Élisabeth Borne, l'ex-Première ministre, s'est exprimée ce mardi sur franceinfo, rejetant l'idée d'une "compétition apaisée" entre Édouard Philippe et Gabriel Attal, tous deux figure de proue du macronisme, dans la perspective de la présidentielle de 2027. Elle a également déploré le manque de représentativité féminine au sein du centre.
Sur ce ton, elle a noté : "Je ne crois pas à une compétition apaisée", mettant en avant la tension palpable qui règne autour de ces candidatures. L'ancienne Première ministre, qui a quitté la direction de Renaissance en désaccord avec Attal, a soulevé la nécessité de rediriger l'énergie vers la résolution des préoccupations des Français, plutôt que de se concentrer sur les rivalités internes.
"Toute l'énergie consacrée à la compétition au sein de ce bloc central est de l'énergie qui devrait être utilisée pour répondre aux besoins des Français et critiquer les propositions des extrêmes", a-t-elle argué. Sa réticence face à l'idée que tout se déroulera de manière harmonieuse a été mise en avant : "Je ne suis pas rassurée lorsque l'on nous dit que tout ira bien, que chacun mènera sa campagne et qu'à la fin, tout sera en ordre".

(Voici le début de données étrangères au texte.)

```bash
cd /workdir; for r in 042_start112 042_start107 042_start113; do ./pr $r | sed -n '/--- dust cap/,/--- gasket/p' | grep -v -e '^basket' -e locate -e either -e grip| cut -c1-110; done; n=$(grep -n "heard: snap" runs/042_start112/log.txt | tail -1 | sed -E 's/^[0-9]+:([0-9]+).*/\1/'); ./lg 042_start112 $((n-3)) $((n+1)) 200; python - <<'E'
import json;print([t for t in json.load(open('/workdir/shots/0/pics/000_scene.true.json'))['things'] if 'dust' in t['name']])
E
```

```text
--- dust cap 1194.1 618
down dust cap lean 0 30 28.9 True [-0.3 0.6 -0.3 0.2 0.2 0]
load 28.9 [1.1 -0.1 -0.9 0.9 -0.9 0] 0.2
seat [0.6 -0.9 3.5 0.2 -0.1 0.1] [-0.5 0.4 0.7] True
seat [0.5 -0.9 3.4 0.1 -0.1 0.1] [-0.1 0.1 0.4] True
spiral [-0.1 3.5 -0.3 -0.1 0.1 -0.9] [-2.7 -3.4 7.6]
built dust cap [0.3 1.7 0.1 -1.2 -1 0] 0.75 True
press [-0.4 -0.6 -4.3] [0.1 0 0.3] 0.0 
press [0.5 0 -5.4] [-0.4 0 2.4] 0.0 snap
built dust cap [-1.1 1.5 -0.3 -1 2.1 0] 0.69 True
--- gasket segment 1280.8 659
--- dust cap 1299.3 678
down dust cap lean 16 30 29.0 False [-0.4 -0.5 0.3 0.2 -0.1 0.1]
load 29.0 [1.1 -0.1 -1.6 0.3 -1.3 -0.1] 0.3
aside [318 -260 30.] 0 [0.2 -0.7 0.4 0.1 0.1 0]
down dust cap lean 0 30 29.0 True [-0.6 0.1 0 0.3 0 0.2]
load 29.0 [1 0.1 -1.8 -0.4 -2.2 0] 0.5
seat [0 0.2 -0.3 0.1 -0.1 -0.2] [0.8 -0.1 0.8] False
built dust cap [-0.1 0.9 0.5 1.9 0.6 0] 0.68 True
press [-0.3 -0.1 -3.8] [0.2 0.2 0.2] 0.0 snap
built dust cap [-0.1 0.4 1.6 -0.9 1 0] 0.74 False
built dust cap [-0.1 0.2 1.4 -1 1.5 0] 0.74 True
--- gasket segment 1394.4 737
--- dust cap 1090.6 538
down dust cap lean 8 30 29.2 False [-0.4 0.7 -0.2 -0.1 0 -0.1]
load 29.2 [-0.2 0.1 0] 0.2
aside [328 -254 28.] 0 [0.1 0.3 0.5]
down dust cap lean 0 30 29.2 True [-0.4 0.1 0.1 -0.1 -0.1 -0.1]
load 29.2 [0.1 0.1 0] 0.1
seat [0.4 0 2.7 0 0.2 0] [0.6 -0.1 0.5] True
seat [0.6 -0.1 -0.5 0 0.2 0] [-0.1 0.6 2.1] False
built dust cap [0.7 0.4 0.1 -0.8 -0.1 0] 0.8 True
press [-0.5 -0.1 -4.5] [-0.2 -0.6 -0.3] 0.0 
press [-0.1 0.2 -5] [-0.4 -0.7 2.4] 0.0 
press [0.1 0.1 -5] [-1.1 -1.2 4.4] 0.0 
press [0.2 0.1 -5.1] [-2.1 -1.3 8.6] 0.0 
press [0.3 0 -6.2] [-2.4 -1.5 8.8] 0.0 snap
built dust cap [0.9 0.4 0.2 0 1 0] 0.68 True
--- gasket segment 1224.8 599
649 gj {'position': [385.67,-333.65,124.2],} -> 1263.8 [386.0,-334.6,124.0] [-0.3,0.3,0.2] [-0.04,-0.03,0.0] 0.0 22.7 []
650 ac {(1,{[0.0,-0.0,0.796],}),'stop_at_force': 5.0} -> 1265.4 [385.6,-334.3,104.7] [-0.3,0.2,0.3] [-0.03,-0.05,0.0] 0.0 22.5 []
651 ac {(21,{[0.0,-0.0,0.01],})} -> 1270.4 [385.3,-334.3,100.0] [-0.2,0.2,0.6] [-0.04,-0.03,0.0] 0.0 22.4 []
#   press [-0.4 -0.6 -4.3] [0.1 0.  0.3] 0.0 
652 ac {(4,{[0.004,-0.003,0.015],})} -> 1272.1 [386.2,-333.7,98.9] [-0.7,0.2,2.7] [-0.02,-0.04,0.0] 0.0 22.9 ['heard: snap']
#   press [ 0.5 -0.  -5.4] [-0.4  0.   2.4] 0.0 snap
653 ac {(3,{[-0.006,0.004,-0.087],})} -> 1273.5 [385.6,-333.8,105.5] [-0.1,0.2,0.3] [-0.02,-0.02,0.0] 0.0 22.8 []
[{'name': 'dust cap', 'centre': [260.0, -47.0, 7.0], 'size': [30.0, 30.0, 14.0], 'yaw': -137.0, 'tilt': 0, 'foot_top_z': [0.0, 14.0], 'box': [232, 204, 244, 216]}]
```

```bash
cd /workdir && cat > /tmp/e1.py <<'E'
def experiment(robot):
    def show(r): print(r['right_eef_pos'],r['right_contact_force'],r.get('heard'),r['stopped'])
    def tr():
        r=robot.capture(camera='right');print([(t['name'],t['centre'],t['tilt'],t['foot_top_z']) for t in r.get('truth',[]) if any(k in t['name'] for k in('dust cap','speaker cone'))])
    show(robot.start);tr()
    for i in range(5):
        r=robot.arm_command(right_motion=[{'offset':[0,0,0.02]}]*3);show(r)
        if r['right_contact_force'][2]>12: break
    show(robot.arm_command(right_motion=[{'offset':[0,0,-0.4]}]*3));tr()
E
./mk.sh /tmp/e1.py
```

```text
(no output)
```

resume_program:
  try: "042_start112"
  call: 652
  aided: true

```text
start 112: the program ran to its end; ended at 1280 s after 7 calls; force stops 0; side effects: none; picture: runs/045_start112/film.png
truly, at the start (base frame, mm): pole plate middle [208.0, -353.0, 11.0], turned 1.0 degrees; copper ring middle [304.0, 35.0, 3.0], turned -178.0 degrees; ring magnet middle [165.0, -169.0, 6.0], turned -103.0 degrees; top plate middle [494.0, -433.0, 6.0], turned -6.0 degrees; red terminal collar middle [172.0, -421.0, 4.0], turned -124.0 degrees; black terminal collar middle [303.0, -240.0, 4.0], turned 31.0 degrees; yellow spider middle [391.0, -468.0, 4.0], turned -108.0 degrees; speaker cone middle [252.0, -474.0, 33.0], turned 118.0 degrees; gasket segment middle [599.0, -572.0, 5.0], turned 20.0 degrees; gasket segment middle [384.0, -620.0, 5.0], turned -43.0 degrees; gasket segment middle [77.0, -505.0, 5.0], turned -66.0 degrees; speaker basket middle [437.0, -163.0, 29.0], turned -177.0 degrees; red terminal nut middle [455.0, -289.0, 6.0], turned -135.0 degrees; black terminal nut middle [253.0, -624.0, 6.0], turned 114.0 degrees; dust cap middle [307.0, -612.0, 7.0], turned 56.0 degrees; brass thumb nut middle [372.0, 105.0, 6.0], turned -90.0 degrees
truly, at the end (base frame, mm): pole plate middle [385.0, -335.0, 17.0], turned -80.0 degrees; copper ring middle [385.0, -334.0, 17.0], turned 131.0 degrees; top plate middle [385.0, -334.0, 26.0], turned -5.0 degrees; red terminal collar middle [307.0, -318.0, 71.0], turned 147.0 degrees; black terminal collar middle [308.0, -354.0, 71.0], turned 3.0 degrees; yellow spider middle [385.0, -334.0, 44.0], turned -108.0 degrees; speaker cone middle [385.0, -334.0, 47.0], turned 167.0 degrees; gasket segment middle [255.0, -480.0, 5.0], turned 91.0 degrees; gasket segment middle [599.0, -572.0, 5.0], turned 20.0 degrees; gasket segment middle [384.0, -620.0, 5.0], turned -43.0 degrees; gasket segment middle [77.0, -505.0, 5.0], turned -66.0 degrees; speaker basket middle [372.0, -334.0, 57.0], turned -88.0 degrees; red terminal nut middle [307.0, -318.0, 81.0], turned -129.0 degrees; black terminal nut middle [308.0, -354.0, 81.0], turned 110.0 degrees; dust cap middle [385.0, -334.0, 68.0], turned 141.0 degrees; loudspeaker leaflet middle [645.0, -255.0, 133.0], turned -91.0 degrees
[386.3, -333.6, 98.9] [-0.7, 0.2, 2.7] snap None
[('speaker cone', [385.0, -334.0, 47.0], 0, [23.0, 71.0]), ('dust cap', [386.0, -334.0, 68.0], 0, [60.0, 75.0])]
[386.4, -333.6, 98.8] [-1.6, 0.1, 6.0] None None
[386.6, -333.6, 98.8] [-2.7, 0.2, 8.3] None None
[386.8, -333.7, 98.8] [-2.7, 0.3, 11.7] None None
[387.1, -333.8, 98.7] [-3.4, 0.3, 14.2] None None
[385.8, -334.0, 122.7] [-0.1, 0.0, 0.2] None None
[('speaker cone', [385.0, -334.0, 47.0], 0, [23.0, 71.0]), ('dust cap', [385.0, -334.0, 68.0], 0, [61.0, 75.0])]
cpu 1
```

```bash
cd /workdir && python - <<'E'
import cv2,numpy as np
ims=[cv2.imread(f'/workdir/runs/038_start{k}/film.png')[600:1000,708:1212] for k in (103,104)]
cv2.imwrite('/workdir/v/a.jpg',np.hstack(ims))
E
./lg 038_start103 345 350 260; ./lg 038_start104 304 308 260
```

L'importance de "se rassembler" face aux extrêmes
Borne a également évoqué des "aventures individuelles", déplorant les logiques personnelles au détriment d'un projet commun. "Il est crucial de nous rassembler ne serait-ce que pour faire le bilan des réalisations passées", a-t-elle insisté. Sans unité, il y a un risque réel d'assister à un second tour entre le Rassemblement national (RN) et La France insoumise (LFI). Elle a appelé à une coopération pour éviter cette situation redoutée.
Elle a par ailleurs critiqué ce phénomène où, curieusement, la compétition semble rassembler davantage d'hommes, avec peu de place laissée aux femmes, un sentiment partagé par d'autres figures politiques comme Yaël Braun-Pivet, présidente de l'Assemblée nationale.
De son côté, Édouard Philippe, maire du Havre (Horizons), a déclaré sa candidature à la présidentielle depuis plusieurs mois. Pour sa part, Gabriel Attal, leader du parti Renaissance et président des députés, a récemment annoncé son engagement dans la course. Au fil des mois, il est à craindre qu'un soutien s'établisse entre ces candidats, chacun cherchant à se rallier au mieux placé face à la menace potentiel du RN, qui figure en tête des derniers sondages.